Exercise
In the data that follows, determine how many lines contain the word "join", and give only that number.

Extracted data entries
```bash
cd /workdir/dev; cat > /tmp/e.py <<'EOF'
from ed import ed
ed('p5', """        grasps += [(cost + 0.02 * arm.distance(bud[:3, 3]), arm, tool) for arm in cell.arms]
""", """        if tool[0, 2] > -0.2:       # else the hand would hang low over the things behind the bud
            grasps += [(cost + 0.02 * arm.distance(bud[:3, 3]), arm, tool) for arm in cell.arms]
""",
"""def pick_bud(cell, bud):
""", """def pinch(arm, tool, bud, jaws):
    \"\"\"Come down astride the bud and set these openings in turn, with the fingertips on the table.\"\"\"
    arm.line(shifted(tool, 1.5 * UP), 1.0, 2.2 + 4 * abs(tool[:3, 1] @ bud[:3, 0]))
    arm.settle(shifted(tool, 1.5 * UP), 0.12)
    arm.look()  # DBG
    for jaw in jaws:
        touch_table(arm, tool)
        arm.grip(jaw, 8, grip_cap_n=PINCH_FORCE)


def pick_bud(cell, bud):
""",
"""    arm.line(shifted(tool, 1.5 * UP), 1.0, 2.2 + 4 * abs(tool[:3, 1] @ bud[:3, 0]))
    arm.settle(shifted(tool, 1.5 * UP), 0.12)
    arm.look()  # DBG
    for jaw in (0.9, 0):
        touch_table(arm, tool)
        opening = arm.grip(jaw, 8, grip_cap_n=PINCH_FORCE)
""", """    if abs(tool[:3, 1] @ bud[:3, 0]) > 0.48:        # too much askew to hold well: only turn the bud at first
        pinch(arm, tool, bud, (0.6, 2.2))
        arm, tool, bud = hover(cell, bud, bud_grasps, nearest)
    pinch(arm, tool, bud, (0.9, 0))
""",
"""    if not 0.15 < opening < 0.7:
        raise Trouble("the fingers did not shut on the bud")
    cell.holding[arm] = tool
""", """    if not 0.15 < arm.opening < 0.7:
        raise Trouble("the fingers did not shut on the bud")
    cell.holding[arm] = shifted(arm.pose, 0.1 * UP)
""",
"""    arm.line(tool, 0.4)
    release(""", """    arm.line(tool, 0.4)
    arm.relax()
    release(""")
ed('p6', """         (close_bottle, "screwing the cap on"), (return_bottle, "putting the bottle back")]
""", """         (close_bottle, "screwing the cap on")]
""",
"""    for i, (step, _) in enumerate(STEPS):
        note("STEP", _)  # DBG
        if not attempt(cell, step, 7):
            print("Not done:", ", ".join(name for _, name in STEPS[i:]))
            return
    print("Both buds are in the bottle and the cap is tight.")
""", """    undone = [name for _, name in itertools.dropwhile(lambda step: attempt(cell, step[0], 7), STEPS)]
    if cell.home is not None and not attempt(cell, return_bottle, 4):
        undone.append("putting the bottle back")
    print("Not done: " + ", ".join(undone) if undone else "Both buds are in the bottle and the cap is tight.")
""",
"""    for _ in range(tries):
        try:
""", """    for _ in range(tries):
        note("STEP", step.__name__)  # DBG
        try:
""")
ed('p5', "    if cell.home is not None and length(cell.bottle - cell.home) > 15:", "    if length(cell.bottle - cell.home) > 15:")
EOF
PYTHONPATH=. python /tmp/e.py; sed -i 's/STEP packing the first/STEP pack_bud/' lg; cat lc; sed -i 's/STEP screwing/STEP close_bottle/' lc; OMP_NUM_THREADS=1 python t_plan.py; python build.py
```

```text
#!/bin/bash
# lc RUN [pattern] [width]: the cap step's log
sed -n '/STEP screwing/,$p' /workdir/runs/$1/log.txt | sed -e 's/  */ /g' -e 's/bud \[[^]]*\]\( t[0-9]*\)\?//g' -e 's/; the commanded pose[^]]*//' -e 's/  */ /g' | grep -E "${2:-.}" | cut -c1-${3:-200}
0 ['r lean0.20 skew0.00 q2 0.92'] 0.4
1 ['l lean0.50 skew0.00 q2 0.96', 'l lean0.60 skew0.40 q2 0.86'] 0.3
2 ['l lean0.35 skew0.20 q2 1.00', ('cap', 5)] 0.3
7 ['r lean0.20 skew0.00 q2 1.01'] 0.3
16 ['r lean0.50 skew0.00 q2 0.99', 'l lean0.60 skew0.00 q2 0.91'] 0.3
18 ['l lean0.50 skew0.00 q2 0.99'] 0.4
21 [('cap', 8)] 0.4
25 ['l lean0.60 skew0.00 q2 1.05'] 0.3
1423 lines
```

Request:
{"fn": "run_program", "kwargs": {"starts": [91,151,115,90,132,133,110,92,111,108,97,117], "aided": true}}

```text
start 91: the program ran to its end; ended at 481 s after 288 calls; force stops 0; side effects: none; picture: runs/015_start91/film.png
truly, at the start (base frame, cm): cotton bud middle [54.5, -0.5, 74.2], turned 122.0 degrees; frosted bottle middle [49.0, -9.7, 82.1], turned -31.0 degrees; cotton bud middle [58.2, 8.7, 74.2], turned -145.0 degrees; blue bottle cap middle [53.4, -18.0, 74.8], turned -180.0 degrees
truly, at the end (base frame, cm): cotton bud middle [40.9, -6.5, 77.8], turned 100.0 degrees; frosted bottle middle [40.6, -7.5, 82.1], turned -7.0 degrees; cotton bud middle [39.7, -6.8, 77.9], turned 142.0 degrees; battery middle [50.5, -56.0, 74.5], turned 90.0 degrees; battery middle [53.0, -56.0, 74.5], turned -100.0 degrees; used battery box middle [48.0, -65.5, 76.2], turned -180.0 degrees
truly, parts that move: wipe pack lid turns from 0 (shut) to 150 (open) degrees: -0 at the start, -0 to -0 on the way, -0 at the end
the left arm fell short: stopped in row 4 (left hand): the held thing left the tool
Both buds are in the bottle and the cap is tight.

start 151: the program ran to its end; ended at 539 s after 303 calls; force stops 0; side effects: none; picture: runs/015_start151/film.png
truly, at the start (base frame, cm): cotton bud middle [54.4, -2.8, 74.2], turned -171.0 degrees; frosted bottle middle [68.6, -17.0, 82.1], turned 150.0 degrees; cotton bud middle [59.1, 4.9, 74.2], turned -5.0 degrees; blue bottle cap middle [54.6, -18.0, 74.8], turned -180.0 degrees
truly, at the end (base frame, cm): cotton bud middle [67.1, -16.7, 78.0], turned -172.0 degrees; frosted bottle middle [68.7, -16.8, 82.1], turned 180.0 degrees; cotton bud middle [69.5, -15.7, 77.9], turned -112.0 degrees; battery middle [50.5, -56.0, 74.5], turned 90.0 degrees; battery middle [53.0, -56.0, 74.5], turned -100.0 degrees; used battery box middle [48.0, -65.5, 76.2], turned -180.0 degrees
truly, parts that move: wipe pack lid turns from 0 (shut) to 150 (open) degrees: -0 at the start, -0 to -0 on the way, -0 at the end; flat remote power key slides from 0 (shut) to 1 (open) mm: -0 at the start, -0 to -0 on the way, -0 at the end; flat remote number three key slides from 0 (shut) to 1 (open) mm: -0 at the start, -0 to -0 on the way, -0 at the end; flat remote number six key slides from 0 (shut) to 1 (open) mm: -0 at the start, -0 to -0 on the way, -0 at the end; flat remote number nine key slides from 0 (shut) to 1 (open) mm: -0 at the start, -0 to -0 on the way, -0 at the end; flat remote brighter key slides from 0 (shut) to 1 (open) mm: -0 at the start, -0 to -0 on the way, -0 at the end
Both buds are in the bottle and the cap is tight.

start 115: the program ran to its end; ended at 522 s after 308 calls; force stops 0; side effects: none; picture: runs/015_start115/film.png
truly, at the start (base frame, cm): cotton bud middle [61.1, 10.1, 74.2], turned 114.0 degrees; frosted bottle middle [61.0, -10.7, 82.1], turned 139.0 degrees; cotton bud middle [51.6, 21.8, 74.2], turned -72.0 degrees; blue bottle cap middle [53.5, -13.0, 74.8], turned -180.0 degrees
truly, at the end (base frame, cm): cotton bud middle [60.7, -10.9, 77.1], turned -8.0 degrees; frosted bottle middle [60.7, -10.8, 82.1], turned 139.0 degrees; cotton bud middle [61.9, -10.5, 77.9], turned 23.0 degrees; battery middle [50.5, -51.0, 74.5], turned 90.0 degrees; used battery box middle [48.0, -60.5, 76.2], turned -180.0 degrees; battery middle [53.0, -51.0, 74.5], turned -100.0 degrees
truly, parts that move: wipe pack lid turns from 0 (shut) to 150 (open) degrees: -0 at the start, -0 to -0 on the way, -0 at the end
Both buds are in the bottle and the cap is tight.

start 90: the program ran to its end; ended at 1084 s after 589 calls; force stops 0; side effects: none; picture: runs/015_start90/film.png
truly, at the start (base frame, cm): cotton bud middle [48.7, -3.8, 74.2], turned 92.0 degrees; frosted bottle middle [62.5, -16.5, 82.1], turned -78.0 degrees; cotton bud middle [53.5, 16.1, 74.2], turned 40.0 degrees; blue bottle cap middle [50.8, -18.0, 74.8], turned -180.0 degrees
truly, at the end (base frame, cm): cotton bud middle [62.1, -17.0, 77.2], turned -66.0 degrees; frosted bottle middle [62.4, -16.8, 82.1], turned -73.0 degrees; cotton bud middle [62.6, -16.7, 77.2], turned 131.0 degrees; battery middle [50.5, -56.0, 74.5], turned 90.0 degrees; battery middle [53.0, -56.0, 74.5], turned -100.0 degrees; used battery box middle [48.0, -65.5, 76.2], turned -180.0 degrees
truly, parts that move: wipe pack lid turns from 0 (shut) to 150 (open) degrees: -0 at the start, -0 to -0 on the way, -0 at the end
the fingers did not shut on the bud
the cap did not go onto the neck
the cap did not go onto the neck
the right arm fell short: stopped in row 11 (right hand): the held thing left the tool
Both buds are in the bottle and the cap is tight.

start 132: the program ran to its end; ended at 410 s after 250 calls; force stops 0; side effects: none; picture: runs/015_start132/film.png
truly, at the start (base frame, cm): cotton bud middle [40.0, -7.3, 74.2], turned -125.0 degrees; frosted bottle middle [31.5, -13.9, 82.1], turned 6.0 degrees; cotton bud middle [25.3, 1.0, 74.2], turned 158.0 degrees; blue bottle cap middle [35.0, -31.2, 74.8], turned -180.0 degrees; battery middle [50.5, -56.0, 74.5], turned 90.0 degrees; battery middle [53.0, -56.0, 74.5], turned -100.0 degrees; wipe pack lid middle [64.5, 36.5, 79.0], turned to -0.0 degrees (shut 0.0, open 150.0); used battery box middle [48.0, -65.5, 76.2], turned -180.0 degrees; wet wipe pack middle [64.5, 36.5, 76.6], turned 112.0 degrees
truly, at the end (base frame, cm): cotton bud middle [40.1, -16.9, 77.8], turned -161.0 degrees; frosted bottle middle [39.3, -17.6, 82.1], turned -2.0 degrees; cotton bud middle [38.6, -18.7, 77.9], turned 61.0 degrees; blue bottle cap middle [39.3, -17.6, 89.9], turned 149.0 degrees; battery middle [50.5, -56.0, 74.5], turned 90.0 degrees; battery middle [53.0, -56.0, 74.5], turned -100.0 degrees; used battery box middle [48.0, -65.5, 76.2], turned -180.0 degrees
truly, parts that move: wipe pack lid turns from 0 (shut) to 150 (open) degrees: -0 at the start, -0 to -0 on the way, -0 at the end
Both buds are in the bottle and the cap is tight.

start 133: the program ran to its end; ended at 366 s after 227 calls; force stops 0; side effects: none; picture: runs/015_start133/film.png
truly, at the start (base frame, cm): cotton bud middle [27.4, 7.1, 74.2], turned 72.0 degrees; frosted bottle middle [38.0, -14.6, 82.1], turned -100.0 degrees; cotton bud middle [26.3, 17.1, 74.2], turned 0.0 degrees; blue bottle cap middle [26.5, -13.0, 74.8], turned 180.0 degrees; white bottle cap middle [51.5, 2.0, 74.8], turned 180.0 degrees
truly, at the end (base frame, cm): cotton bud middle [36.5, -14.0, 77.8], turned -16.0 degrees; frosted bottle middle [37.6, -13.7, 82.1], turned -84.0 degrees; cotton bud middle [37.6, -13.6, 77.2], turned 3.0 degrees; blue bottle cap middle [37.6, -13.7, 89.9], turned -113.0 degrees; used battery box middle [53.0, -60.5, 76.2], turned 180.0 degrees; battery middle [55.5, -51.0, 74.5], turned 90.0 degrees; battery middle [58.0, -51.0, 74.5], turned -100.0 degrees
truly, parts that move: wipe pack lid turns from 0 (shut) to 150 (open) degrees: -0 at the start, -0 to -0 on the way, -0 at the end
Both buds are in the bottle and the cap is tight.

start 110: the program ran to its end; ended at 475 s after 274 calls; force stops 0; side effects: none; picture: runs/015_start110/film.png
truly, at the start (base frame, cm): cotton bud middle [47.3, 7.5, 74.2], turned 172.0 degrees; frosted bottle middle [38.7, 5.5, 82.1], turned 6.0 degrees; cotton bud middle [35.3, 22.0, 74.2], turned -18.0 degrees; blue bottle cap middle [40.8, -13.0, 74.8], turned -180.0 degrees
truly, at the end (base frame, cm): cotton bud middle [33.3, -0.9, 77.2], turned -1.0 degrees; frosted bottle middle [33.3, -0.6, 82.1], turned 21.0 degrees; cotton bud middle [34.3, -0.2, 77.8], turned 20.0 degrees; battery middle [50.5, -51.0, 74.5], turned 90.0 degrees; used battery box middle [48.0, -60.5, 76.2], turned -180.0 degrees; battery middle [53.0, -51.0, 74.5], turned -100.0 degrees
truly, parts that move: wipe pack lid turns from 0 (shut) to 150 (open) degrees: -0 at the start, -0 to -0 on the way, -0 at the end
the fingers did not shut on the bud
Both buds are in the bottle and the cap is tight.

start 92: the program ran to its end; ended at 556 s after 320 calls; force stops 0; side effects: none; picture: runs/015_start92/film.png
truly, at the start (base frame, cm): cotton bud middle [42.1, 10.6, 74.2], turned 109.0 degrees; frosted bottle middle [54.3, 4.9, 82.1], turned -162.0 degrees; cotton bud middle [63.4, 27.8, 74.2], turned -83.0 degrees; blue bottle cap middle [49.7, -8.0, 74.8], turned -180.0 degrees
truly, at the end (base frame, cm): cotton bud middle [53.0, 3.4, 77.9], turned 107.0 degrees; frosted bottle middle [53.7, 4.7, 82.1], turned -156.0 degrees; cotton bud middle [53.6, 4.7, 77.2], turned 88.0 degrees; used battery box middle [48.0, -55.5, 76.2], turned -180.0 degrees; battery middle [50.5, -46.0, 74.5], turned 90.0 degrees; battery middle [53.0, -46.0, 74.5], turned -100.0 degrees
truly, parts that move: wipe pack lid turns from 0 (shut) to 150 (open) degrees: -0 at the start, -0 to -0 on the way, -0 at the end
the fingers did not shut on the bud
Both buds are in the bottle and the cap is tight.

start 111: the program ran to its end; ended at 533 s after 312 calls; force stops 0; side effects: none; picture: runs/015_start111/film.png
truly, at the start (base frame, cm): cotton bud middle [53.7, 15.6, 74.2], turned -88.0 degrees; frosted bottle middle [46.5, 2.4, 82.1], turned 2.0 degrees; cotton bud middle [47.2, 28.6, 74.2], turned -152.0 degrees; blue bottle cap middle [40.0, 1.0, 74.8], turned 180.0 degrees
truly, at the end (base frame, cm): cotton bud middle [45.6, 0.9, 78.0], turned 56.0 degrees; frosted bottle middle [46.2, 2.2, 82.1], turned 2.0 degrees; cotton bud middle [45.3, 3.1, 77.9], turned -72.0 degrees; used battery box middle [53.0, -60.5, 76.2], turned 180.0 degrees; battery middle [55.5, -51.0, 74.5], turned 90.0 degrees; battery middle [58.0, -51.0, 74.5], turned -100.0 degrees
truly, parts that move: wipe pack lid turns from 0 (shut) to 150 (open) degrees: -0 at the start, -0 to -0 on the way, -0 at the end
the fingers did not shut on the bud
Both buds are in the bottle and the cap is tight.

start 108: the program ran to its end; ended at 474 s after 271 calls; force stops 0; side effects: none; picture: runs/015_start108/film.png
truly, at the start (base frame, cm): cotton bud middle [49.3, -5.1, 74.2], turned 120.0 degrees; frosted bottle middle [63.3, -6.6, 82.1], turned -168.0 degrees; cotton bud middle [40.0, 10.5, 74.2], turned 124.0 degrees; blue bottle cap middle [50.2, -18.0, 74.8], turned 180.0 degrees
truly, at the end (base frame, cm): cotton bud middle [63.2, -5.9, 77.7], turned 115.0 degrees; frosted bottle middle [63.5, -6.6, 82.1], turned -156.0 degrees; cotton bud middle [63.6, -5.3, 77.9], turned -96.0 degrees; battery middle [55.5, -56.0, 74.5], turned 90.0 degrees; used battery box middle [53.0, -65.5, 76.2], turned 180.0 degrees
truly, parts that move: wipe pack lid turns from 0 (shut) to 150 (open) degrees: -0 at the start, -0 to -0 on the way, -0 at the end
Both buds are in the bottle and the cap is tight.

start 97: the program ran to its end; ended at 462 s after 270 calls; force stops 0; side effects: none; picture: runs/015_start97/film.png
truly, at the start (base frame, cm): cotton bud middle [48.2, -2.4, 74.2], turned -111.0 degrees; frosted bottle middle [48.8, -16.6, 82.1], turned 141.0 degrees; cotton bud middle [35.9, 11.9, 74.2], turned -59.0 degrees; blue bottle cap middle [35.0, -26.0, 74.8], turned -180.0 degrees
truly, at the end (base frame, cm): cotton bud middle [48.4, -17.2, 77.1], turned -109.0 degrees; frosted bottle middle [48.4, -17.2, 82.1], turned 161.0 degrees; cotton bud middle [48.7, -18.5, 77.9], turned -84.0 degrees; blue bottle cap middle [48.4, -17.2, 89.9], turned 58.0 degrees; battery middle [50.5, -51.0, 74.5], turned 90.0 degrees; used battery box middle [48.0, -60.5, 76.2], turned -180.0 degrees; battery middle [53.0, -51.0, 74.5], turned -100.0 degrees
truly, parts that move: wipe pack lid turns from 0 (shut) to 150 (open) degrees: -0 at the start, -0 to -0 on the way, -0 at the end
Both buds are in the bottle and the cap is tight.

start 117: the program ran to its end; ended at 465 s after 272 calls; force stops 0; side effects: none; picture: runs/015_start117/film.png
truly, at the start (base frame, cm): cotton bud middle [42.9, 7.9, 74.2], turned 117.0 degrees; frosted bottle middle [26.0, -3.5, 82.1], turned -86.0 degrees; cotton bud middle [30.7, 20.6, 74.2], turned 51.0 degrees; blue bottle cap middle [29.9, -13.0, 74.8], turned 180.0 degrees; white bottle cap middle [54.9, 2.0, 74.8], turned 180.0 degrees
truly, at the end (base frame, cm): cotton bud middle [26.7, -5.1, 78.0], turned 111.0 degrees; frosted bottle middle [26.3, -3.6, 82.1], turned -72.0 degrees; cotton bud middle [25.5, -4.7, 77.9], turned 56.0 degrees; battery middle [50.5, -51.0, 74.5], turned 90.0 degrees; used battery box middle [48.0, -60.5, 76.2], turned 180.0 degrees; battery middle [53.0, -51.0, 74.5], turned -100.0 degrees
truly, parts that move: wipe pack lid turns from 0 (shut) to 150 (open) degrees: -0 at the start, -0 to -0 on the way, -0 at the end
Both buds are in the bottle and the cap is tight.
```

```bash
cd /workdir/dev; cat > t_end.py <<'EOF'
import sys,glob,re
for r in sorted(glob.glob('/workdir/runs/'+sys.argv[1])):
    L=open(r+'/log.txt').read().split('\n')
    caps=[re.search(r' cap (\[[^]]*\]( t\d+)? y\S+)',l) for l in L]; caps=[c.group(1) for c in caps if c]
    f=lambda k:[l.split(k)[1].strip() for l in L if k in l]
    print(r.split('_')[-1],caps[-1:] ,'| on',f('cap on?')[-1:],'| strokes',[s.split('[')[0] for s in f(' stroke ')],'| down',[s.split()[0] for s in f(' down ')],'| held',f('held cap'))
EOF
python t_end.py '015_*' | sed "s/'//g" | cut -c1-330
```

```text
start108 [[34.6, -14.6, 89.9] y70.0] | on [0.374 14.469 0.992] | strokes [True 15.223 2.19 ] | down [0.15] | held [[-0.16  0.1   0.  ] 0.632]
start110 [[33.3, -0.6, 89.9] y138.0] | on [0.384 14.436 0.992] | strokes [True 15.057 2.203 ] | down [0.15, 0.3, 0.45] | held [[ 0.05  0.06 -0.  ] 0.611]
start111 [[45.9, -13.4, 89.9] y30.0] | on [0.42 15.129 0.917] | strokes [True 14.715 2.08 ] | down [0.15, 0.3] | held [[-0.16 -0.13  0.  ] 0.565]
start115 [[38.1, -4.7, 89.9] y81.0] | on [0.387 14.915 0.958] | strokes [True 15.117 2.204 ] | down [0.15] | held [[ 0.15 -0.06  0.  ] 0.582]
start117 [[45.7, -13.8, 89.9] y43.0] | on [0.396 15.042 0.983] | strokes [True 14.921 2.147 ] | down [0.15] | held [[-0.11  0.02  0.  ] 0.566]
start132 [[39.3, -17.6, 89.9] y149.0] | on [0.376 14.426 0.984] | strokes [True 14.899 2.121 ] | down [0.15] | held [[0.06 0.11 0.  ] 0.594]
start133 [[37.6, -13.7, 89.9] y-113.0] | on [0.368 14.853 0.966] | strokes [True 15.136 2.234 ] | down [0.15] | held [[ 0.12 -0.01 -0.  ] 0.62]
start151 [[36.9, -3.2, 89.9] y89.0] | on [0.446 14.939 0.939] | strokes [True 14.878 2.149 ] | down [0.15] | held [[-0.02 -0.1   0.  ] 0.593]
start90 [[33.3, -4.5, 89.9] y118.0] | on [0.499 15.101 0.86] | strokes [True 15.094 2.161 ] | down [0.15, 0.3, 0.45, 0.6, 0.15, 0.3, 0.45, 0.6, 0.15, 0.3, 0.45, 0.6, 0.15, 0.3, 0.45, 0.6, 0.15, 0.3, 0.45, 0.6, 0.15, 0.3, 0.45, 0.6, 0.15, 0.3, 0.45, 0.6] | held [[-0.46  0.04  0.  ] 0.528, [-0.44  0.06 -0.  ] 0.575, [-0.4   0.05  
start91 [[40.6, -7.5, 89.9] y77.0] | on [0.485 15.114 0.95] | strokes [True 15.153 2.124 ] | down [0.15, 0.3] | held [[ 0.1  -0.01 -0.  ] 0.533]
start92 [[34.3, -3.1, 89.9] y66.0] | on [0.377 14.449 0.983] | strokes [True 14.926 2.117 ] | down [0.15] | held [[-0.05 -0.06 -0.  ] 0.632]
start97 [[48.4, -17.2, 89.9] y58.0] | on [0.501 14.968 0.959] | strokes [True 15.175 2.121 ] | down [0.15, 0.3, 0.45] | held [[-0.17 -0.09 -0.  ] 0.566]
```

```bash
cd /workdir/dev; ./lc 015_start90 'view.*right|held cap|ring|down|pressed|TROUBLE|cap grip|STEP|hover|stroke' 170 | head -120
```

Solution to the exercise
2